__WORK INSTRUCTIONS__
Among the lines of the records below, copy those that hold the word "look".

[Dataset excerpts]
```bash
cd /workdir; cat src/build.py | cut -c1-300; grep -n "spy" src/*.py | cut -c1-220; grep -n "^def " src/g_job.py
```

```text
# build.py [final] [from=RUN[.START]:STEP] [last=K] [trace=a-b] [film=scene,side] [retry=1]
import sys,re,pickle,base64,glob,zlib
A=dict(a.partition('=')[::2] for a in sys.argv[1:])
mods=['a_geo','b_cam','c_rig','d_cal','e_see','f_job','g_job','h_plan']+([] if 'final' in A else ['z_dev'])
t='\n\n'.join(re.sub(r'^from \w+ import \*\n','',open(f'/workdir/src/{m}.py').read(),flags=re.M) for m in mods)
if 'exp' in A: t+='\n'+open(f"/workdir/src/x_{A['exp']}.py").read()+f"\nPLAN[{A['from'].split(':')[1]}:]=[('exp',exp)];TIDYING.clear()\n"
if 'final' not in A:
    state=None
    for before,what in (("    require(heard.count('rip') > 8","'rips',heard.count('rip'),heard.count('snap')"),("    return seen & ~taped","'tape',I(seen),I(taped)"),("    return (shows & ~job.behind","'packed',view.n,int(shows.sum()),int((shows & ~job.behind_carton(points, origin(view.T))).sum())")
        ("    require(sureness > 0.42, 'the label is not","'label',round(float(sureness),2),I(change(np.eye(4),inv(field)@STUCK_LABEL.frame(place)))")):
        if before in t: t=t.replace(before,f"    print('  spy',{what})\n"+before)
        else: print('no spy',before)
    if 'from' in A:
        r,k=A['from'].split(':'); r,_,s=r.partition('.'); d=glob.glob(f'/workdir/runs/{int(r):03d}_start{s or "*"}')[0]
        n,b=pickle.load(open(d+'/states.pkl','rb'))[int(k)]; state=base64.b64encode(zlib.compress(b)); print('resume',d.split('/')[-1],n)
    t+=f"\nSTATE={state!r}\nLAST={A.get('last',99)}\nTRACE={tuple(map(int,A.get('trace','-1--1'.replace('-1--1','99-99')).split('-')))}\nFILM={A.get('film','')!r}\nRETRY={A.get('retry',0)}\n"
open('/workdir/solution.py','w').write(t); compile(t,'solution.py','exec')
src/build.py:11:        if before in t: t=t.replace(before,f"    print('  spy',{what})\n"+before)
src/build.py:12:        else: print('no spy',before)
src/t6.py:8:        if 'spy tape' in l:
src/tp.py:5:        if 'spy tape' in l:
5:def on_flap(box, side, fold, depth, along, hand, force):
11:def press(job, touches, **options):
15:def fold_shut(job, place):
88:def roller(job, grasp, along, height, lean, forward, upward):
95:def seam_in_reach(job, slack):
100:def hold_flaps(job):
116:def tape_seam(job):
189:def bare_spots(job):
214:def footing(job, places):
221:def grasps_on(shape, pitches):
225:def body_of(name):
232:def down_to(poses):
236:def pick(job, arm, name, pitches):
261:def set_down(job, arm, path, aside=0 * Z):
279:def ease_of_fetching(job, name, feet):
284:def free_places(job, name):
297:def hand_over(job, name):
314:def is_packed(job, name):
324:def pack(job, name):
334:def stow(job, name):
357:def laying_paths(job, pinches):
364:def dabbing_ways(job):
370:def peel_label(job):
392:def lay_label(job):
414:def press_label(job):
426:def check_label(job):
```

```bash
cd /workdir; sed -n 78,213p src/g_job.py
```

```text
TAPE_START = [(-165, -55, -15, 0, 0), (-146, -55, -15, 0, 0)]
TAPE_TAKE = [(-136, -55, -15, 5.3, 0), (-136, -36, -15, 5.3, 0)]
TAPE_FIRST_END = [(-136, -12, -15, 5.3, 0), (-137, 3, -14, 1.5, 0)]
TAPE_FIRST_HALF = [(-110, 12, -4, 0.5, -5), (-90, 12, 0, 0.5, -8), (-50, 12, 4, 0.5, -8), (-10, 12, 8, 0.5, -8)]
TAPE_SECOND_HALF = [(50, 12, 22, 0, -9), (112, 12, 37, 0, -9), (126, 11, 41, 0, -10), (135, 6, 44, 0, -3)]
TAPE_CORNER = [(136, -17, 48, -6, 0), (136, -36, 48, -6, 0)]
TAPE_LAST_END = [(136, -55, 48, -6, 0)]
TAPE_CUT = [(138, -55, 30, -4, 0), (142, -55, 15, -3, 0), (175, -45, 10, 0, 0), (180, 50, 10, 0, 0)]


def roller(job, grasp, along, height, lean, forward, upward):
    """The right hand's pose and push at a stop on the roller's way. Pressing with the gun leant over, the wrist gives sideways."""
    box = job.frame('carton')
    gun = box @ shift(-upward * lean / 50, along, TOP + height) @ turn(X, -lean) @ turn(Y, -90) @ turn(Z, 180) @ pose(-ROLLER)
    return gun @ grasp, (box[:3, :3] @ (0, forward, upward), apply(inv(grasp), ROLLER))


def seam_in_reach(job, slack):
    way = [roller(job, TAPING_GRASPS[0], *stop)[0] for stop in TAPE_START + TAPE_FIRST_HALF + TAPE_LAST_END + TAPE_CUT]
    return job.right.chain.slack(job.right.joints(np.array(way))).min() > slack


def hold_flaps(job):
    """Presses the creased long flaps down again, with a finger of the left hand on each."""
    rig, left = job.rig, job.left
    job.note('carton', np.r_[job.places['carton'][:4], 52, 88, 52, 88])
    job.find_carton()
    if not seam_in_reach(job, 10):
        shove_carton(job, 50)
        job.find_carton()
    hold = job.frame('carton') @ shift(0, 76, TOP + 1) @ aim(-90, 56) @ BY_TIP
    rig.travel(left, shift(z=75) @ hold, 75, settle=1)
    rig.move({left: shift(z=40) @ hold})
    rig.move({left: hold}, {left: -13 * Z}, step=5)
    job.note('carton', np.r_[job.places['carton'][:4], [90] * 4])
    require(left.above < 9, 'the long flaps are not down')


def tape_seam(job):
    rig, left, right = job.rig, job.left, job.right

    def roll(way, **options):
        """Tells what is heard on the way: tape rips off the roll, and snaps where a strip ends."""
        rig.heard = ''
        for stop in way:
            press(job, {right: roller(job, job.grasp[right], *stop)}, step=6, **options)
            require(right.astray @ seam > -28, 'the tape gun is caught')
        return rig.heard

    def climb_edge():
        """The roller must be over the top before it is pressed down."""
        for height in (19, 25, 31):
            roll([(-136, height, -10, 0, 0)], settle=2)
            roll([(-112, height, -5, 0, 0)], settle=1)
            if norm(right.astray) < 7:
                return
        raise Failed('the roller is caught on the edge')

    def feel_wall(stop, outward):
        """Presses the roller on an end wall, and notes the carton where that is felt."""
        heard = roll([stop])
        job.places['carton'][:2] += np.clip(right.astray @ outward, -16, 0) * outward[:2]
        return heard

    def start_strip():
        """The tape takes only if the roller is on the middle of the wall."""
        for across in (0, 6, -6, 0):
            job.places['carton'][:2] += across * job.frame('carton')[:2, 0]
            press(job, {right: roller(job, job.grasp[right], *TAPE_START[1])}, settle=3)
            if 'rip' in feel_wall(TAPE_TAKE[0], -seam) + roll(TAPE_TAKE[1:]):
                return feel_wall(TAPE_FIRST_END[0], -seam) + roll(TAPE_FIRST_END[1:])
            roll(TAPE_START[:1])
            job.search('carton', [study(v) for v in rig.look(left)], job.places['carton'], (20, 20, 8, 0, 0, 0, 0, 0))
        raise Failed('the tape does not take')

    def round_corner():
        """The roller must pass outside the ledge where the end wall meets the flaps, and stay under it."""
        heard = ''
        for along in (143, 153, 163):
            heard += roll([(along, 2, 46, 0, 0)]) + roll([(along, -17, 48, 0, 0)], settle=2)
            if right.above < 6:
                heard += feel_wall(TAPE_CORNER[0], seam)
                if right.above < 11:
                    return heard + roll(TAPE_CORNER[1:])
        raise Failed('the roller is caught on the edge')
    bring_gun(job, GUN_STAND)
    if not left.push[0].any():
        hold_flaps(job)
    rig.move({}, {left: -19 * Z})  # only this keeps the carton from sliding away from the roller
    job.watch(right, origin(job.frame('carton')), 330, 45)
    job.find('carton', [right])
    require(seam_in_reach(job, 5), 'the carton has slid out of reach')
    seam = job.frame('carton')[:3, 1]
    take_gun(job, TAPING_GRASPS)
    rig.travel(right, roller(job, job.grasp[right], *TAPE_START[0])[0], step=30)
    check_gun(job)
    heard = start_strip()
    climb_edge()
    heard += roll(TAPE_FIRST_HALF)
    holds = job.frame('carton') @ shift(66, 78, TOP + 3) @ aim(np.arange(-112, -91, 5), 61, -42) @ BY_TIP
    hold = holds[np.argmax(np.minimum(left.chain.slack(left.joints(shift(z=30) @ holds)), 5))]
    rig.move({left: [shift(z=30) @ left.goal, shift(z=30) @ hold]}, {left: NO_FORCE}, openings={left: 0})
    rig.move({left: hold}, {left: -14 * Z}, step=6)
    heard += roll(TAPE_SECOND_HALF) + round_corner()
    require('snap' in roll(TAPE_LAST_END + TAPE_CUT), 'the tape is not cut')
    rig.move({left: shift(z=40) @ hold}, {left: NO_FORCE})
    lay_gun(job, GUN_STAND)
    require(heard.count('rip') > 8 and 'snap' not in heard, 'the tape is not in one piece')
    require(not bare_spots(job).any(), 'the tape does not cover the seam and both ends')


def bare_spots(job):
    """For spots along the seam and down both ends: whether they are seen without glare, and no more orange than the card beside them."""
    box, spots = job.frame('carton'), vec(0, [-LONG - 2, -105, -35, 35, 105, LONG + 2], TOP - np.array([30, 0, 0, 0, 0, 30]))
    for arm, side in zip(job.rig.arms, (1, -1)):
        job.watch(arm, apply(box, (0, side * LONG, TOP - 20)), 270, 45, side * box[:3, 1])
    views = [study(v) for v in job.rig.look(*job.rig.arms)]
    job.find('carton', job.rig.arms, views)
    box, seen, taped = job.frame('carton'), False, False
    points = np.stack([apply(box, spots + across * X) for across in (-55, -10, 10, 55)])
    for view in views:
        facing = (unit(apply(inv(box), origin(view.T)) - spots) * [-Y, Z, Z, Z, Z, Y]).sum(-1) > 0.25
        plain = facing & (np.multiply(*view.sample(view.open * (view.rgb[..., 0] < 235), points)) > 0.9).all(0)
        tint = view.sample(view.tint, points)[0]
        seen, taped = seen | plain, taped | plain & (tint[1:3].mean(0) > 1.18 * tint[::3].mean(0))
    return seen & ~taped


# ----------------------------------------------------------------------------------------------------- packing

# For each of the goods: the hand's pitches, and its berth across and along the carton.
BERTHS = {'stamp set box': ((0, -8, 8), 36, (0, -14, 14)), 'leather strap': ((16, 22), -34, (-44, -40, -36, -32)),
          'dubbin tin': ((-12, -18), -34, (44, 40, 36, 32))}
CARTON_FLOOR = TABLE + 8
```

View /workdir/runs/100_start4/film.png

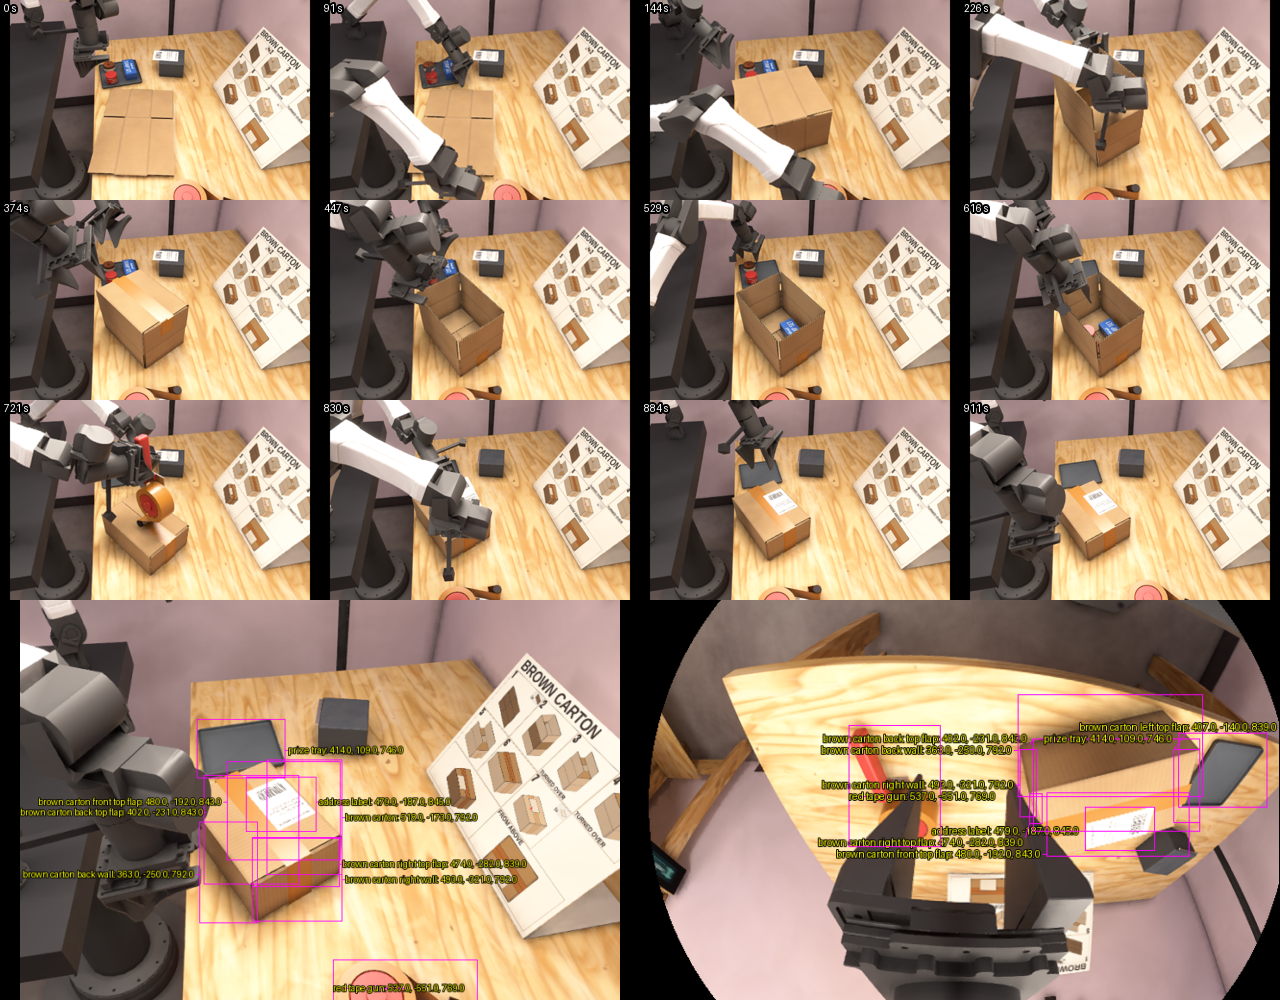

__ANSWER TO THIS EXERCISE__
            job.search('carton', [study(v) for v in rig.look(left)], job.places['carton'], (20, 20, 8, 0, 0, 0, 0, 0))
    views = [study(v) for v in job.rig.look(*job.rig.arms)]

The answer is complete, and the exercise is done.